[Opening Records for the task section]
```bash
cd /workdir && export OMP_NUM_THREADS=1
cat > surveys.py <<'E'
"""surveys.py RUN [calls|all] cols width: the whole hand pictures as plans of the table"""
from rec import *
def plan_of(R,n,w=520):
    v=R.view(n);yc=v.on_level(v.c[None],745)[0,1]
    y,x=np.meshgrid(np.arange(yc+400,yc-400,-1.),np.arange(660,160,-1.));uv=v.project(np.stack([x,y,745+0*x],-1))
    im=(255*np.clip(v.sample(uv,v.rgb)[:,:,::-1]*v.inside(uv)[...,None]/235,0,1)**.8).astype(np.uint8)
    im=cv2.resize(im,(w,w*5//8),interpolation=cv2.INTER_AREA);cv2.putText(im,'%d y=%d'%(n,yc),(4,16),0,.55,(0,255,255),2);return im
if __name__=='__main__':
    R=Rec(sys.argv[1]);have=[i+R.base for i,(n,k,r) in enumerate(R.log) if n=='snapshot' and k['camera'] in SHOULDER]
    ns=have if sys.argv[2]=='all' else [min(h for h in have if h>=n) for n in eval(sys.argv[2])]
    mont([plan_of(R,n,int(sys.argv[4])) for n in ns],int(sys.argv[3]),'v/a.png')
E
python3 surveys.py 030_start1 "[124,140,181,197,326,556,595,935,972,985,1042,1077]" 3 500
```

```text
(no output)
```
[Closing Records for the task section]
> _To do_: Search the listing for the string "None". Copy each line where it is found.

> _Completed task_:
    v=R.view(n);yc=v.on_level(v.c[None],745)[0,1]
    im=(255*np.clip(v.sample(uv,v.rgb)[:,:,::-1]*v.inside(uv)[...,None]/235,0,1)**.8).astype(np.uint8)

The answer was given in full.